Thanks for your answers. I do find this stuff interesting and I would like to learn more. I wonder why they couldn't have started with FAT 32 in the first place, and why they needed such large clusters if they were potentially so wasteful. Seems FAT 16 must have something still going for it though, since that is what you have to use for NT if you don't want to use NTFS (or maybe there is some other, legacy-type issue?).

I'm reading now a basic, and many say classic text on computer architecture and design "Computer Organization and Design", by Henderson and Patterson. It's amazing how quickly the book takes you into instruction sets and low-level languages. Now I know what a bit is! Wish I had more time (and energy) for this.

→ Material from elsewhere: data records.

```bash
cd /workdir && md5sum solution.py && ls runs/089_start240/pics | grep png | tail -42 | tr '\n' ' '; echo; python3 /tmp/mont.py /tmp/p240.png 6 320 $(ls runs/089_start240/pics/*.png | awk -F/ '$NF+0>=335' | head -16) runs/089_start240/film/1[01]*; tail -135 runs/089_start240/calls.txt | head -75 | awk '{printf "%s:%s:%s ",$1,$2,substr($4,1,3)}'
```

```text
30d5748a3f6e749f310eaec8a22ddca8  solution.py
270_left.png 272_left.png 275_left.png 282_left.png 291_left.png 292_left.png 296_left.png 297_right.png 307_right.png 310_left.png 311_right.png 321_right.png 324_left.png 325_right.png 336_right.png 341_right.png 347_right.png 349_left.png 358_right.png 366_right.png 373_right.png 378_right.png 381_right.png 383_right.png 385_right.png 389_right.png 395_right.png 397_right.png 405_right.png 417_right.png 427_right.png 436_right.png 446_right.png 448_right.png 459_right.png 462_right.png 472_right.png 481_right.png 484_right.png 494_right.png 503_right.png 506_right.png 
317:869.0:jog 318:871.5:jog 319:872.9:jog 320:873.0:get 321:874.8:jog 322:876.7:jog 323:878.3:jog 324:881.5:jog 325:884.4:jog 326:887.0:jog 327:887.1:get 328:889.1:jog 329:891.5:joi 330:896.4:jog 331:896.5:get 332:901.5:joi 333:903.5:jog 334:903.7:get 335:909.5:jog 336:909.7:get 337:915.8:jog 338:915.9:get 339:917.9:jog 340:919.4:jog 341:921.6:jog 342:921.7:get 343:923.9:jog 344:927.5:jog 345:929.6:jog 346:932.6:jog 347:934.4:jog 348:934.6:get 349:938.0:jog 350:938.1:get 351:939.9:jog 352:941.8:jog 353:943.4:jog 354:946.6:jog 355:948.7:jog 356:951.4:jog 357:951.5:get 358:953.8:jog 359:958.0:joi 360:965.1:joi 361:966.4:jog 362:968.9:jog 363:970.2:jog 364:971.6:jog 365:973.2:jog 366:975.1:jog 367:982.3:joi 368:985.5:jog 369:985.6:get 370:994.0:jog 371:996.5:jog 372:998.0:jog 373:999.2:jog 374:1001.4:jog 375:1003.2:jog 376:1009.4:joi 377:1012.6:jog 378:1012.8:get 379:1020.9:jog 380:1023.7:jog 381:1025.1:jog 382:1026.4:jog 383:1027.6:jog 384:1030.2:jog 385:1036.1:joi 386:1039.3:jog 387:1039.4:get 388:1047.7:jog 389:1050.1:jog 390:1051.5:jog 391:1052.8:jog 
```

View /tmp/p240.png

On another topic, this may be of interest to someone:

I mistakenly erased one of my drives a while ago and thought there might be some way to recover the data (some of which was important to me). So, I asked around and someone told me of a DOS program called "unformat". I got a-hold of that but it wouldn't work since it was 16-bit and my drive was FAT 32 (or, I presume that was the reason). Then someone on the Dream thread recommended I check out "Lost and Found" by PowerQuest (the makers of Partition Magic). I did and I bought it and today I finally used it and it worked perfectly!! Quite amazing to see it run and do the job. The program costs about $50 for a single-user license (this restricts you to using it on only one computer: PowerQuest is known for being restrictive like this. I called the company and the lady I talked to said that I can use the same program (on floppy) on any drive as long as the drive I originally used the program on is installed in the same computer. Which is not really so bad -- but I'll believe it when I see it).

There was one consequence of the job however: now I want to re-partition the disk that had the lost and recovered info, but I can't access 500MB of space on that disk -- which is exactly the amount of space that was in the erased drive. Gonna call PQ Monday.